Buying Off-The-Plan: some of the pros and cons explained.

October 18, 2022

Buying a property off-the-plan has gained great popularity in cities as apartment living and higher density housing is becoming more common as density increases. Buying a brand-new property that nobody has occupied before can be exciting and feel great moving in. It has also historically worked well as an investment strategy.

One thing we do know is that most clients are happy to settle and move in or rent out their new off the plan home. Before you commit to an off the plan purchase, here are some high-level points for you to consider. These have been compiled by our conveyancing lawyers that have helped many clients through their off-the-plan purchase.

There are great pros and cons to purchasing off-the-plan:

Positives to buying off-the-plan

  1. The ability to enjoy Stamp Duty reductions in some States, with some states offering Off the Plan concessions and some developer’s even providing stamp duty incentives such as a rebate scheme if you settle on time.
  2. The ability to negotiate a good price for the property directly from the developer.
  3. You can customise part of your design or make slight changes to the fixtures and fittings in the plan.
  4. Take comfort that the property will most likely include a Builders Guarantee covering defects, faults and problems with the building generally within 3 months of completing settlement.
  5. Potential for Capital Gains as the value of the property may go up in price before Potential depreciation or other tax benefits.
  6. Extra time to save for your deposit as you may only required to pay 5% at signing the contract or negotiate longer time periods to pay the full 10% deposit.

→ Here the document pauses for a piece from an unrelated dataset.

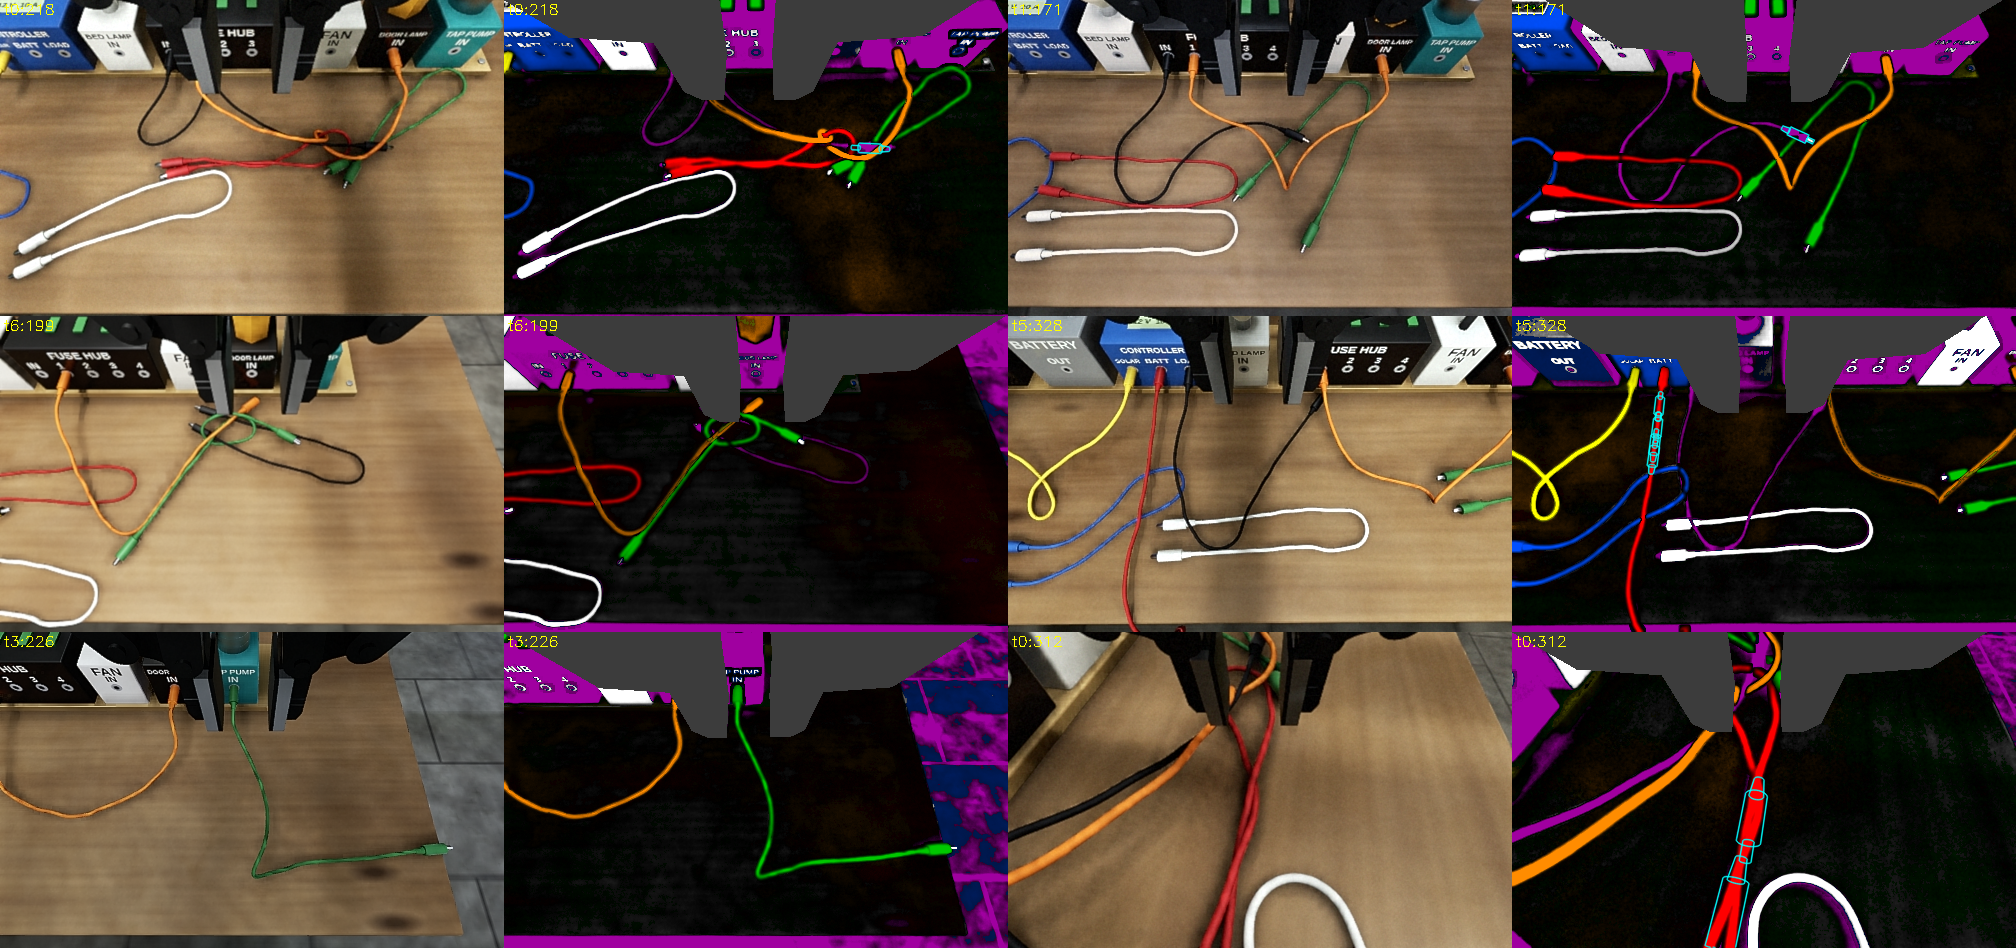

Negatives to buying off-the-plan

  1. Potential for Capital loss if the valuation at the time of settlement maybe less than the Contract Price.
  2. The development being delayed or not proceeding. The Vendor has the discretion to terminate the contract if they do not anticipate the property to be finished by the registration period. Likewise , a purchaser can terminate the contract if the plan of subdivision is not completed by the registration period, otherwise known as the sunset clause. .
  3. Variations to the plan that adversely affect you. Changes to sizes of internal spaces and quality of fixtures and fittings cannot be guaranteed.
  4. Loss of time due to construction delays and no set completion time.
  5. No guarantee of a quality workmanship in the end product.
  6. The risk of not being able to settle due to personal circumstances changing ie health, employment or financial circumstances as the settlement date can be scheduled from 1 year to 5 years or more from the contract date.

It is fun to buy a new home and dream about the possibilities, but off-the-plan has a few unknowns that you should weigh up.

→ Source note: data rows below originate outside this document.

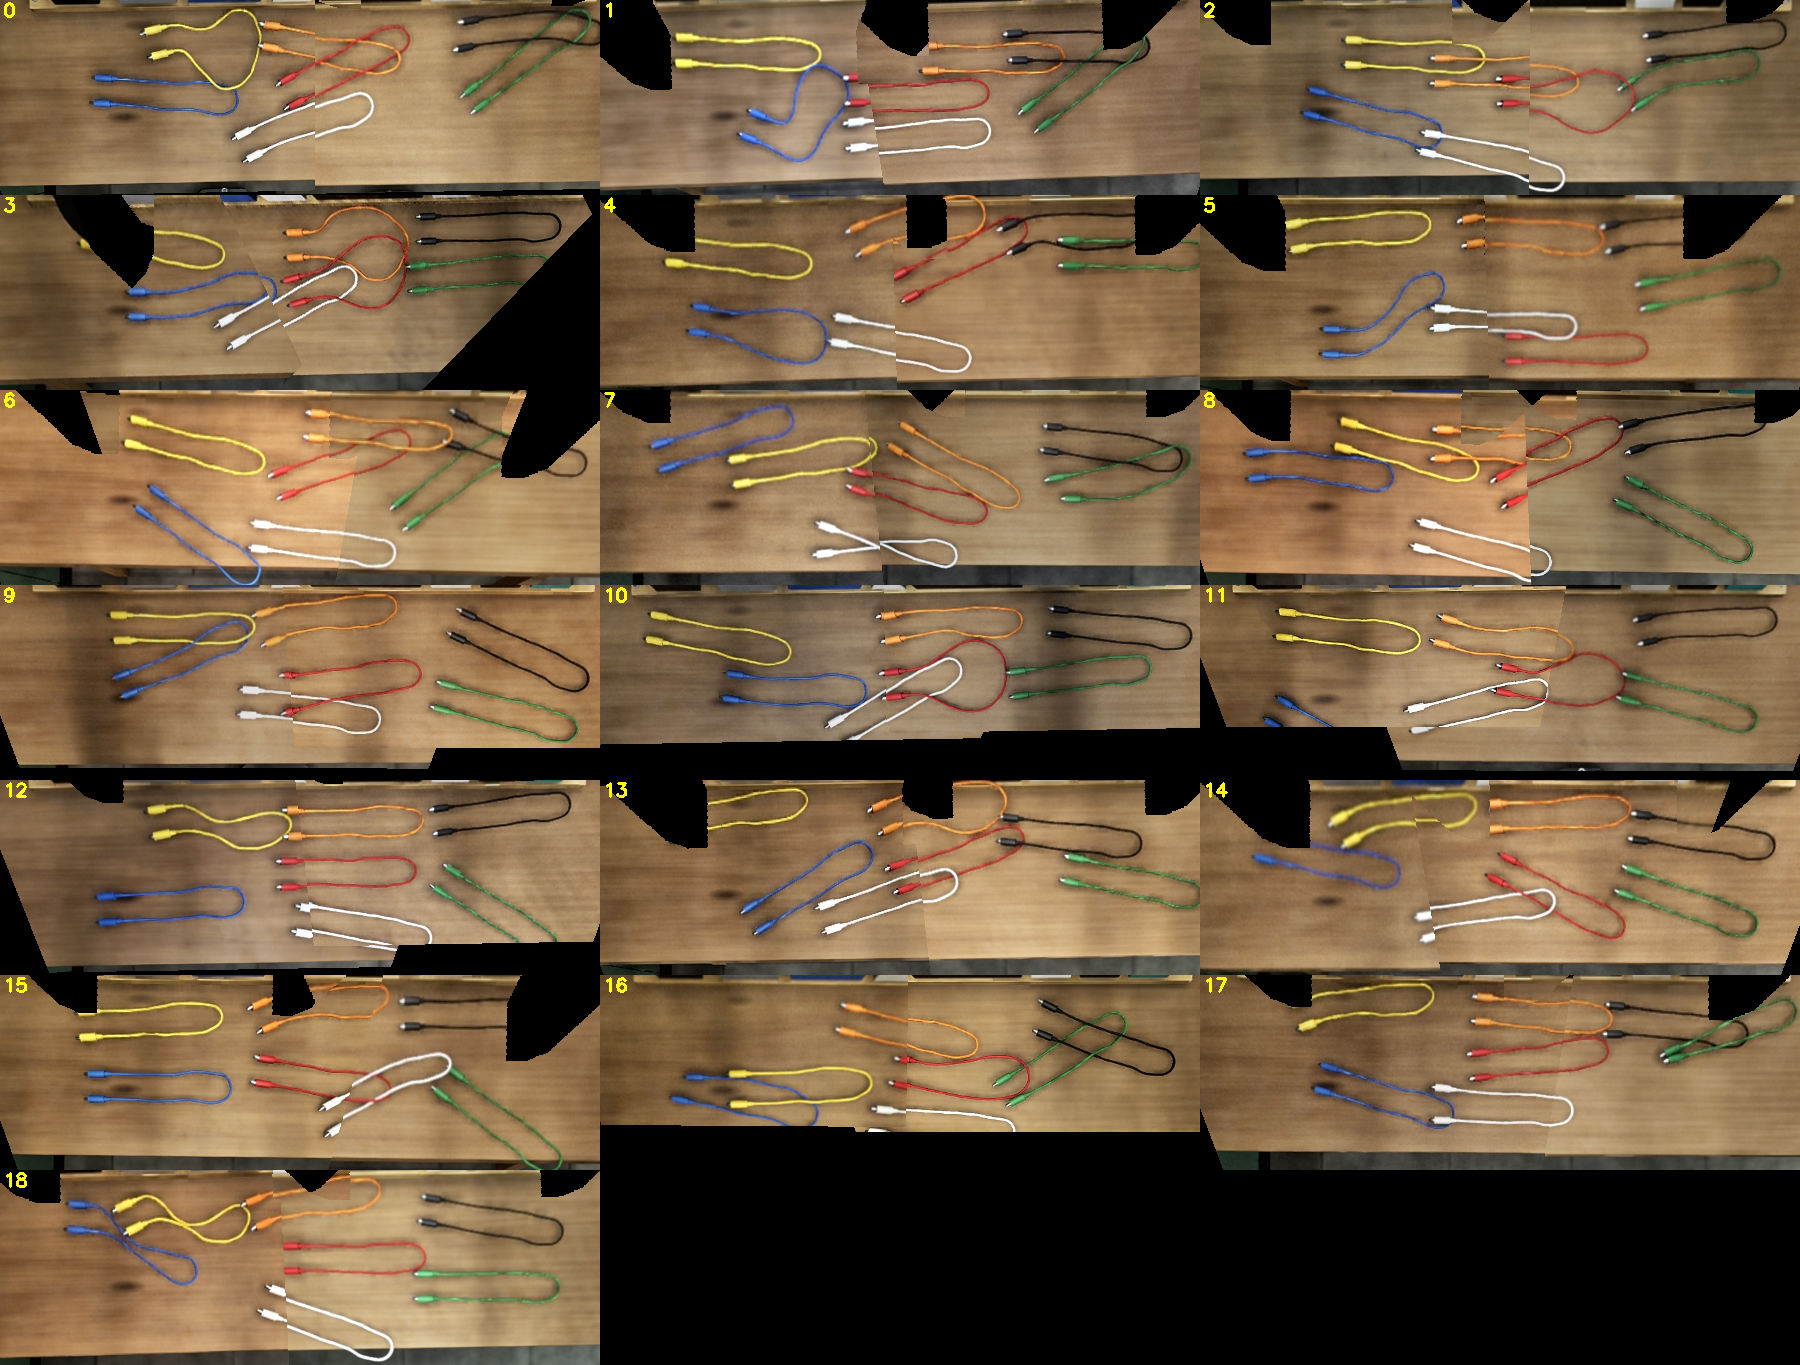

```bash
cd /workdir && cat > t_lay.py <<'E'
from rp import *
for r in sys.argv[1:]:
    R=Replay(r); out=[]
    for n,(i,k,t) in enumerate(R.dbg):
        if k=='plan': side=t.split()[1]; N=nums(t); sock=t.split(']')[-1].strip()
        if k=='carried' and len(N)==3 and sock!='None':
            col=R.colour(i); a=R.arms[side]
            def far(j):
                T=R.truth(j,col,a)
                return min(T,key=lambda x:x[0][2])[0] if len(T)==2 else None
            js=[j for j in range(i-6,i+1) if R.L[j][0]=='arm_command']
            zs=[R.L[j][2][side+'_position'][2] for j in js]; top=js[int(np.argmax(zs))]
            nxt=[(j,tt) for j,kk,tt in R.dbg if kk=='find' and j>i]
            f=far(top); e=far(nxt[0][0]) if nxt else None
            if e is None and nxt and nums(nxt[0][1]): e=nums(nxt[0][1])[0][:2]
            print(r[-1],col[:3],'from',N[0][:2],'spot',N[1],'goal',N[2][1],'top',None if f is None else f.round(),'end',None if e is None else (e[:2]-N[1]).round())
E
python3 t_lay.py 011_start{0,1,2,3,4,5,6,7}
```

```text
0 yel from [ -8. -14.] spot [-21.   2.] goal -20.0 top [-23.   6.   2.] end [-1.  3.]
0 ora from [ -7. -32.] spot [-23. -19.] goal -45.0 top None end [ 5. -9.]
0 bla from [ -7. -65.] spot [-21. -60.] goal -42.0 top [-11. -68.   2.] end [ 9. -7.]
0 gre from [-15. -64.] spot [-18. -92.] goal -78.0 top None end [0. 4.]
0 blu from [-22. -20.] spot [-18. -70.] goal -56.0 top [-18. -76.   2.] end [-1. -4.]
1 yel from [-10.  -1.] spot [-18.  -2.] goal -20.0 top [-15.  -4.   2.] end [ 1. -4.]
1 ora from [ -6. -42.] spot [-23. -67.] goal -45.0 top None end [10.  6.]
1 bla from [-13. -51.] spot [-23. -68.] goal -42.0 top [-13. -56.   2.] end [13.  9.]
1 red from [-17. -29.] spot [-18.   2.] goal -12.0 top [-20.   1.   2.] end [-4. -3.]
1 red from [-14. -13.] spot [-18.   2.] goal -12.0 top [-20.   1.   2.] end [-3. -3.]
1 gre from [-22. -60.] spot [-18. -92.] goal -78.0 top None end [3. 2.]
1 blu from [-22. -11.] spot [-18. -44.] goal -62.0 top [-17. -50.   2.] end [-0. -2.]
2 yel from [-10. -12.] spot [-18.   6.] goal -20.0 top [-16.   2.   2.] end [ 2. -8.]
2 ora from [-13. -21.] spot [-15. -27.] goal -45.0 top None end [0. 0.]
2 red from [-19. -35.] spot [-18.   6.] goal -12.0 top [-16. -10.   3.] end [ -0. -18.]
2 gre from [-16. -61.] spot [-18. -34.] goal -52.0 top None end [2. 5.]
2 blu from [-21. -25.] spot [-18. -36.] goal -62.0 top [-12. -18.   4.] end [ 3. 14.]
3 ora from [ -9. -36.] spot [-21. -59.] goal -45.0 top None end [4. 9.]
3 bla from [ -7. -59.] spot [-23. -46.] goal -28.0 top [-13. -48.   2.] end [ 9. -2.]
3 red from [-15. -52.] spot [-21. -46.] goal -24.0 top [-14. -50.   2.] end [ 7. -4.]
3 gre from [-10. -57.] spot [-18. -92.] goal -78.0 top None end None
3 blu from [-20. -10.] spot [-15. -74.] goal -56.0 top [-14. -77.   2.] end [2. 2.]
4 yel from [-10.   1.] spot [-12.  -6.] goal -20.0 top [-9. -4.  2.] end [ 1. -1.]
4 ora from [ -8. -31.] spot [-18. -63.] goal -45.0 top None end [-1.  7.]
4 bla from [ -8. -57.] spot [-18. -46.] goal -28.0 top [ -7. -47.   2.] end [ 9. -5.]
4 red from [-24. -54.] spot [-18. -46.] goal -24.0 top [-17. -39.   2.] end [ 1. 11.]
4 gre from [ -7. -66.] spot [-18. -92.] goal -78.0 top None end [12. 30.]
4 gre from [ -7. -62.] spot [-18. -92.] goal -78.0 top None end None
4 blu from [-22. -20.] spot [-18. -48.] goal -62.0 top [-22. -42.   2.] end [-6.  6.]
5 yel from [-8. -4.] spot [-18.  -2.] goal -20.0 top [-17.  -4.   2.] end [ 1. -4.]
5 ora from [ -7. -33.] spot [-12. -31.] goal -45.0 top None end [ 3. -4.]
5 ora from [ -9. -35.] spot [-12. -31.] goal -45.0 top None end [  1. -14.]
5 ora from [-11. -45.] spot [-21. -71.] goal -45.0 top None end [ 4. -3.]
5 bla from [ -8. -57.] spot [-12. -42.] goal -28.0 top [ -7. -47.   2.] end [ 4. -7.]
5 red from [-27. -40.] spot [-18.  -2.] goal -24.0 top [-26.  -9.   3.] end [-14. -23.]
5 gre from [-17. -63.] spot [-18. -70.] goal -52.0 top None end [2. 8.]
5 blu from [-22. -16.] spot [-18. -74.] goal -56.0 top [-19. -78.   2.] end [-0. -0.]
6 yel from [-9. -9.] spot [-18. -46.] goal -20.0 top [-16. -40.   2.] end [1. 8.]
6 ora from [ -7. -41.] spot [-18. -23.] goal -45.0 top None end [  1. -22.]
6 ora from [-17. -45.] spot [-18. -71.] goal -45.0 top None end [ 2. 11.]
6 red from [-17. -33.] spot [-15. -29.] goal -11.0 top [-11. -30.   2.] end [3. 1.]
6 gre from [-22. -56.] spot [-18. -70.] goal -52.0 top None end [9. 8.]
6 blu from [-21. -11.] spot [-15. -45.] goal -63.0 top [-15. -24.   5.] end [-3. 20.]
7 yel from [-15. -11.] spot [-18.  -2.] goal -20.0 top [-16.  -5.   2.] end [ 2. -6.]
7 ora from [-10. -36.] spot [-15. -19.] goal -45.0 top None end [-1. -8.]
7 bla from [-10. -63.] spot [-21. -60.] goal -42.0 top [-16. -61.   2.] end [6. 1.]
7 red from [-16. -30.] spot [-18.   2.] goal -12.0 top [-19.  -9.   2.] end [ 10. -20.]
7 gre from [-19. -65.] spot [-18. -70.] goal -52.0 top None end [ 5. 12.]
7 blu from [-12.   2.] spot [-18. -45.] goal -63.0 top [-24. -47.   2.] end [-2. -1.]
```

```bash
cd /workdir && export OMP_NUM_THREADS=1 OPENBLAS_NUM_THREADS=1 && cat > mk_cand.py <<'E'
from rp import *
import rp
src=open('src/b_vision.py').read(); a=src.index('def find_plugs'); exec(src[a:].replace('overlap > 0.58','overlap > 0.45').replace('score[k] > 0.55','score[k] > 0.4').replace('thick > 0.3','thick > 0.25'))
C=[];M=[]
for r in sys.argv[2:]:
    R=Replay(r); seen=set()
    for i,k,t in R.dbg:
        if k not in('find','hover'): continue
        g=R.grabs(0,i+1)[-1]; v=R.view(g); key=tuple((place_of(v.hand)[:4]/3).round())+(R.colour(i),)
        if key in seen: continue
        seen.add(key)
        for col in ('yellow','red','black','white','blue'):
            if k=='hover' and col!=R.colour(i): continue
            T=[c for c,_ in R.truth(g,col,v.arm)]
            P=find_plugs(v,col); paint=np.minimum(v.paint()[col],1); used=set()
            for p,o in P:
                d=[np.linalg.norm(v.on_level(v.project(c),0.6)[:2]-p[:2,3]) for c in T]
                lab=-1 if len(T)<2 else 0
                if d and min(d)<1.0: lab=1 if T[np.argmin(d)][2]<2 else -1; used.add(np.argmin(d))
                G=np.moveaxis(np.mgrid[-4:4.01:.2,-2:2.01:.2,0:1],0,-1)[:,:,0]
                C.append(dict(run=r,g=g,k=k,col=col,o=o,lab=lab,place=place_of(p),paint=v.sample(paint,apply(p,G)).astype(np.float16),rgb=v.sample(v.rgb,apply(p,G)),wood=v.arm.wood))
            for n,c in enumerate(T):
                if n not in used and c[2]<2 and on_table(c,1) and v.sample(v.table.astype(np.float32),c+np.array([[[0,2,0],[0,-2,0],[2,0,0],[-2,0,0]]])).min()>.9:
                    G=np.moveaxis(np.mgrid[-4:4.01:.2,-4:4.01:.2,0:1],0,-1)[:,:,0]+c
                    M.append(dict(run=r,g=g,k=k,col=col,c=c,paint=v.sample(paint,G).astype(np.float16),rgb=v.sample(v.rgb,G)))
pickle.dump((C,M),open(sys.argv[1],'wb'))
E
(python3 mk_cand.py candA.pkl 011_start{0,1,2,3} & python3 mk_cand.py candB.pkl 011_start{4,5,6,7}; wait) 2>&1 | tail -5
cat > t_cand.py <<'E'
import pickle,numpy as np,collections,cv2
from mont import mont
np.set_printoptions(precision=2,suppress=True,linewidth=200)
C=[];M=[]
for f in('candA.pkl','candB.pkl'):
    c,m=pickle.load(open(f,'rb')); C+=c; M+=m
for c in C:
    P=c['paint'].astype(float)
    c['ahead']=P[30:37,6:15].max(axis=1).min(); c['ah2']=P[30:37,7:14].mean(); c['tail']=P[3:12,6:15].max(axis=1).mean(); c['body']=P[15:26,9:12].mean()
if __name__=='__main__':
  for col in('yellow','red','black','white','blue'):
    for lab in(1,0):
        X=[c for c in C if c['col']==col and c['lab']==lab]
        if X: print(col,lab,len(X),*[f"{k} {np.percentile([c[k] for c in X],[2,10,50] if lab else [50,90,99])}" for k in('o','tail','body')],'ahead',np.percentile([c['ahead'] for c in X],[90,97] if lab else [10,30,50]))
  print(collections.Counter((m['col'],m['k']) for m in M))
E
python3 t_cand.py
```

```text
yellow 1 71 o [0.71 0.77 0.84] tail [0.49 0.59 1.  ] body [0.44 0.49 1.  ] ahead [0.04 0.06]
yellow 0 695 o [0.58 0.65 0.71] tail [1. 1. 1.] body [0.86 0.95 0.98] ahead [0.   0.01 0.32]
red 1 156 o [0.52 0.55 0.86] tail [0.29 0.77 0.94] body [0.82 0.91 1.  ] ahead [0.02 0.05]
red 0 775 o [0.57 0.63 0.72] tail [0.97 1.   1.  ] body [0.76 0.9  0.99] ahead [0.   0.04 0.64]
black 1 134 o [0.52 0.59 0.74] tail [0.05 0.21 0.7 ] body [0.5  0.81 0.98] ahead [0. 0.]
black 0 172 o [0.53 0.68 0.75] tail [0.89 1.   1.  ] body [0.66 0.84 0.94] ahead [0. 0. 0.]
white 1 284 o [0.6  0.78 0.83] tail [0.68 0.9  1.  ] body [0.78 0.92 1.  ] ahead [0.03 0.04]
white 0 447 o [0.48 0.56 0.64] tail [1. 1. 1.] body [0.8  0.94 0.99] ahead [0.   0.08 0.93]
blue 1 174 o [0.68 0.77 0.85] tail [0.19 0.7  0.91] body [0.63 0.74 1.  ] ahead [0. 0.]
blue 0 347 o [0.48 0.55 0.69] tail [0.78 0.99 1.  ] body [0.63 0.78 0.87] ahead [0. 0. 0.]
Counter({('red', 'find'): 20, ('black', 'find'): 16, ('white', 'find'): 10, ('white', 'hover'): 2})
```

Off-the-plan property contracts are different.

Off-the-plan contracts are usually heavily weighted in favour of the Vendor.  For example, there are usually many special conditions that give the developer the right to be released from the Contract if they cannot obtain approval for the development or finance through to changing the plans and fixtures and fittings in the property.  Most contracts require acknowledgments from the purchaser that are not required in other standard contracts as well.  You may also need consent to on-sell the property before settlement.

Given the complexity of these Contracts it is best to obtain Pre-Contractual Advice.

Finance when buying off the plan

Off-the-plan property contracts are usually not subject to finance. This means you will need to be pre-approved if you intend to borrow money. If your financial situation changes between signing the contract and the settlement date, this could be problematic as you are in an unconditional contract. Note: pre-approvals only last for a limited time.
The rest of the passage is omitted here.